Open ben-spiller opened this issue 1 year ago • 8 comments

Since many opensource licenses (e.g. MIT) require publishing a list of copyright attributions from the dependencies you use, it'd be awesome to have support for detecting copyrights in this tool to populate the CycloneDX "copyright" field and comply with this common requirement.

This could be implemented by using a regex (user-configurable would be great) to detect copyright messages from various standard locations inside the jar (a configurable set of globs) e.g. NOTICES, META-INF/MANIFEST.MF, README.* etc.

Even more amazing would be to do download the associated source jar from mavencentral in case the binary doesn't contain copyrights (but even just binary scanning would be a big win).

ben-spiller avatar Aug 23 '23 16:08 ben-spiller

I'm also very much interested in this.
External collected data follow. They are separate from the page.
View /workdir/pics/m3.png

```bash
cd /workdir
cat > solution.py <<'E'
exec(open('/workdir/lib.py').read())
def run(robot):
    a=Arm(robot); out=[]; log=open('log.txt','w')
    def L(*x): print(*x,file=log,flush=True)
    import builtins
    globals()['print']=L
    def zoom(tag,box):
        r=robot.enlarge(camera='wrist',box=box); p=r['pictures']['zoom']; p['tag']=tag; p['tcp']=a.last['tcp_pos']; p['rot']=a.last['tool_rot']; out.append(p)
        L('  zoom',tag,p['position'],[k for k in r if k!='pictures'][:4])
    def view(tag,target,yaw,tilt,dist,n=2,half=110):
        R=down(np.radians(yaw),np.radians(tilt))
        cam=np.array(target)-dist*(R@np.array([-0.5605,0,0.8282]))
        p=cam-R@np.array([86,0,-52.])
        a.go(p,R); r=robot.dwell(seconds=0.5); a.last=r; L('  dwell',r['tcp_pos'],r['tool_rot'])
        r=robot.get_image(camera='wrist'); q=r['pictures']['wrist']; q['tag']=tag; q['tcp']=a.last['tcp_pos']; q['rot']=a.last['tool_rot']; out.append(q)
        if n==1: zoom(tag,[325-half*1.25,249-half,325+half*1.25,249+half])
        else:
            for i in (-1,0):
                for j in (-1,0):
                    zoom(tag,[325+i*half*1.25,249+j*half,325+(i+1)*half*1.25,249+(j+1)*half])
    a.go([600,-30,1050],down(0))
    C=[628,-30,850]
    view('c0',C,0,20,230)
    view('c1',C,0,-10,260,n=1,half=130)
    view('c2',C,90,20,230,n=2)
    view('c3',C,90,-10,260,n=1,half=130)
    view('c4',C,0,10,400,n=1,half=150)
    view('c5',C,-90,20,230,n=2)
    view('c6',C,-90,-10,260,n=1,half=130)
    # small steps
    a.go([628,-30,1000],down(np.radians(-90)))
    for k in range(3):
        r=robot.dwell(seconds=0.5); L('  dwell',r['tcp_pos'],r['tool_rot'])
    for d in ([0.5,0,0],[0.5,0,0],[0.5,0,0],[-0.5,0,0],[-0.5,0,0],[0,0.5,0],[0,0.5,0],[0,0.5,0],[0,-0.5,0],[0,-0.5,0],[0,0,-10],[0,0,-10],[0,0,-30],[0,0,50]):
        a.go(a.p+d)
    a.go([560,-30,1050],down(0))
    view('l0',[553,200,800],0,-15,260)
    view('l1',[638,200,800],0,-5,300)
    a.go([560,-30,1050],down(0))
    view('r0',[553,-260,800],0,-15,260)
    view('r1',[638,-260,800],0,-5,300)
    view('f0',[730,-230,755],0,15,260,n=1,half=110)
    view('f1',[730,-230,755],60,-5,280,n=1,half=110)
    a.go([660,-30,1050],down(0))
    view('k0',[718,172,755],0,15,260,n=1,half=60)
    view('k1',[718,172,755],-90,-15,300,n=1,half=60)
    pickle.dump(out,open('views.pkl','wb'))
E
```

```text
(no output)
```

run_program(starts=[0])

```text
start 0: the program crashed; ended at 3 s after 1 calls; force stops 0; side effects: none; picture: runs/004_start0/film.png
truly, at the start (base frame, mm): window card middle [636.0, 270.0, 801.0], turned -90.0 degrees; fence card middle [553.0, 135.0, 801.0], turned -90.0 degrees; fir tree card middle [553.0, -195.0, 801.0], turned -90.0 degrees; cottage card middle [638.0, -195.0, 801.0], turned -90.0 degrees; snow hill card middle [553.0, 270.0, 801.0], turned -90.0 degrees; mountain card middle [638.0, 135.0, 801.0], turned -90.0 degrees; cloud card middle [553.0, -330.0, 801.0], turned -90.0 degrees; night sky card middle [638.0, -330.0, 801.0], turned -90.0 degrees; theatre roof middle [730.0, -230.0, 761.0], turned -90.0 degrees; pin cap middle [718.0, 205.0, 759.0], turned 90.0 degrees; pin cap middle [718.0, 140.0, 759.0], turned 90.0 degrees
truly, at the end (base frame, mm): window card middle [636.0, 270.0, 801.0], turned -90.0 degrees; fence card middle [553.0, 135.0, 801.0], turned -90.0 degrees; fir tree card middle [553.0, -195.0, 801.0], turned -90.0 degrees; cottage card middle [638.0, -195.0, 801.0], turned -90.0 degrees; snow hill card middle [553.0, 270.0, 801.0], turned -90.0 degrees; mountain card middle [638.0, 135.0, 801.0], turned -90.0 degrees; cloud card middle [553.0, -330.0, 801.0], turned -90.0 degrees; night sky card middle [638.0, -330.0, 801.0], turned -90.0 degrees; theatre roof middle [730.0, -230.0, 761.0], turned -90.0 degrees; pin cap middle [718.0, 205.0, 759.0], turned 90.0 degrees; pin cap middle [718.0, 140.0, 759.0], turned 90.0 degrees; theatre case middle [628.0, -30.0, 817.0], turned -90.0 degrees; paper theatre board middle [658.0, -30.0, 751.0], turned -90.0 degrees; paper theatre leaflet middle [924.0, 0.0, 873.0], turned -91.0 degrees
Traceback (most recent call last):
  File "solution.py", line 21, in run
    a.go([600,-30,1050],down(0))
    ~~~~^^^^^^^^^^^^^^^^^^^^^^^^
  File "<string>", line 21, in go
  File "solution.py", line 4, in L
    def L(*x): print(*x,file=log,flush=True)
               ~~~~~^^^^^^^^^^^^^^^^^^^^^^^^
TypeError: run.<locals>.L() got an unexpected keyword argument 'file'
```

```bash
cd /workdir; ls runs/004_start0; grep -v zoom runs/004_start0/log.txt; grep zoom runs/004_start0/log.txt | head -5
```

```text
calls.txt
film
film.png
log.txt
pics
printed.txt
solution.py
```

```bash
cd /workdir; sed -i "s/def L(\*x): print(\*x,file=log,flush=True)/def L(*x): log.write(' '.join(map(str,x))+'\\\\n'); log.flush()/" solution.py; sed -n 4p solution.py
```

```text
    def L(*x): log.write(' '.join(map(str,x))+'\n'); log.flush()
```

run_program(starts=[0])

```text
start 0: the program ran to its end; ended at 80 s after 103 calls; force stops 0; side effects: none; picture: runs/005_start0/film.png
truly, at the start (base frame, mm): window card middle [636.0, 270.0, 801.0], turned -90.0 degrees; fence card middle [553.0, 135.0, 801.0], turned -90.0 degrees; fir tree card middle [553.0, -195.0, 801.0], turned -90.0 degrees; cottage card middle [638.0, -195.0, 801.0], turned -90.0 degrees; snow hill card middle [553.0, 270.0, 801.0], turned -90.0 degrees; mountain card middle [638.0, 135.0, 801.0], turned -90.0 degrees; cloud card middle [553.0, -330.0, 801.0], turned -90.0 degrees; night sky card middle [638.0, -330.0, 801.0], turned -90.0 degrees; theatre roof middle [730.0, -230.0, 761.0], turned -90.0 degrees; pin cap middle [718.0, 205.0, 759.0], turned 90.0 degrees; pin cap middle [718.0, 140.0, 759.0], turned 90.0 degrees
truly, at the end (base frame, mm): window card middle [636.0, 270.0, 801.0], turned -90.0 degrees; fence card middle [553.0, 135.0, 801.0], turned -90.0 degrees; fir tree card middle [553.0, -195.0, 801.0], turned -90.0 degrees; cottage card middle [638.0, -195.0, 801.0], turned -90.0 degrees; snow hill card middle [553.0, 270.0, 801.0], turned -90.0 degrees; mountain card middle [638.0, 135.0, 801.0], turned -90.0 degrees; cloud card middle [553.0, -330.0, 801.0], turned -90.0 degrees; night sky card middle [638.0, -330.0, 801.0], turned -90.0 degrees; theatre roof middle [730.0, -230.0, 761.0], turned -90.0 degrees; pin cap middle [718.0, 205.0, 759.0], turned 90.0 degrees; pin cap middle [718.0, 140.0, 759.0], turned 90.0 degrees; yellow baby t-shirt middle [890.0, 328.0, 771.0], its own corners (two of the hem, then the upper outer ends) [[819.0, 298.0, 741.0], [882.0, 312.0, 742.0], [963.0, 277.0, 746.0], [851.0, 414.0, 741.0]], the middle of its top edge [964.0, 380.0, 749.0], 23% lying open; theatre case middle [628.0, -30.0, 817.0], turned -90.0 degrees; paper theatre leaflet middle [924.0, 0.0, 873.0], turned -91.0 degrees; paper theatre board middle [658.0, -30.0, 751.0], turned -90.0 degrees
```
I found https://github.com/JD-CSTx/license-maven-plugin which does exactly what is needed here for a different Maven plug-in. If @JD-CSTx agrees I would volunteer to take his code and try to add it to the cyclonedx-maven-plugin.

sithmein avatar Sep 11 '23 14:09 sithmein

I'm also very much interested in this. I found https://github.com/JD-CSTx/license-maven-plugin which does exactly what is needed here for a different Maven plug-in. If @JD-CSTx agrees I would volunteer to take his code and try to add it to the cyclonedx-maven-plugin.

Of course I agree, also: I couldn't disagree, even if I wanted to. It's a fork of the MojoHaus License Maven Plugin (which was abandon for a long time period), and is under the LPGL 3.0 License: https://www.mojohaus.org/license-maven-plugin/licenses.html.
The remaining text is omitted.